An itibariyle okumakta bulunduğum kitabın; devlet' in yazarı.
1.kitap ve sanırım 2. ve 3. kitaba da taşan sürekli bir adalet sorgulaması var ki bu bölümler benim en beğenerek tüm alıcılarımı açarak okuduğum bölümlerdir. Anladım ki adaletli olmak çok kolay. Ama adaleti tanımlamak bir o kadar zor. Bu bütün kavramlar ve onların pratiğe dökülmesinde aynı sanırım. Dürüst olmak daha kolaydır dürüstlüğü dile dökmekten, tanımlamaktan. Böyle söyleyince saçma geliyor ama ben bunu öğrendim Platonun adaleti sorgularkenki ıkınmasından. Bir diğer güzel sorgulaması da şudur ki; ideal hakim ve hekim nasıl olmalıdır ? Platon der ki iyi bir hekim bir çok hastalıkla yüzleşmiş hatta bunları bizzat yaşamış sağlıksız insanlarla sık sık karşılaşmış onlarla içiçe yaşamış olmalıdır. Bu durum hekimi, kötüyü tecrübe ederek öğrenmeye götürür böylece daha iyi bir hekim yapar. Fakat bir hakim asla kötüyle içiçe yaşamamalı kötüyü tecribe etmemeli kötü bir düşünceyi içinde bulundurmamalıdır, ruhunu kirletmemelidir. Çünkü hakim işini ruhuyla yapar, hekim ise aklıyla. Bu nedenle hekim aklını hakim ise ruhunu kirletmemelidir. Peki hakim kötüyü nasıl öğrenecek ? Tecrübe ederek değil salt bilgi yoluyla. Bu şekilde hem iyiyi hem de kötüyü bilmede yeterli olacaktır.Böyle sağlam saptamalarının yanında garip takıntıları da gözüme çarpmadı değil Platon' un. Müzik ve jimnastiğe takması gibi. Ama vardır bir nedeni koskoca Platon değil mi efendim.

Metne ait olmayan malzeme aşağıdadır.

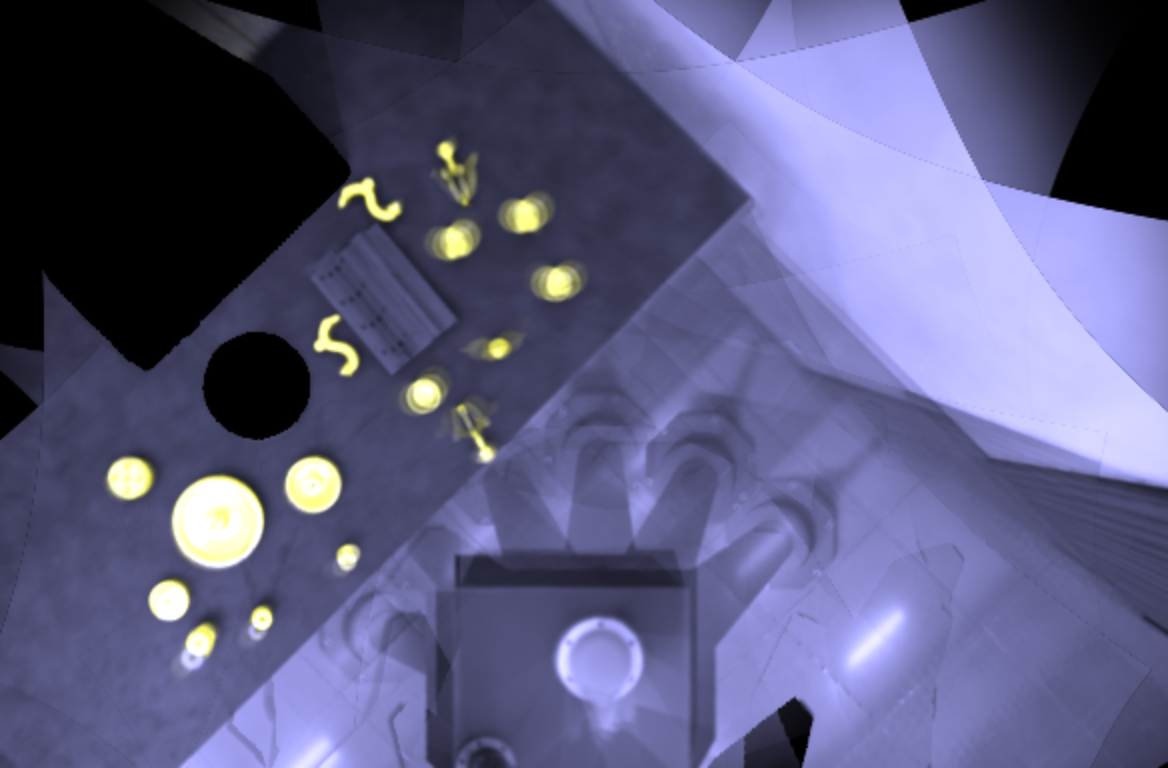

Velhasıl iyidir hoştur kendisi düşünmüştür, düşündüğünü yazmıştır. Düşünerek kendisine, düşündüklerini yazarak da insanlığa olan görevini yerine getirmiştir. Gay olduğu söylentileri de belli bir inanca olan yakınlığı dolayısıyla uydurulmuş bir safsatadır diye düşündüğüm ve ümit ettiğimdir. Eğer gayse de alıp karşıma vajinayı sayfalarca sorgulatmak istediğimdir. Okumak istediğim bir diğer kitabı ise şölen dir.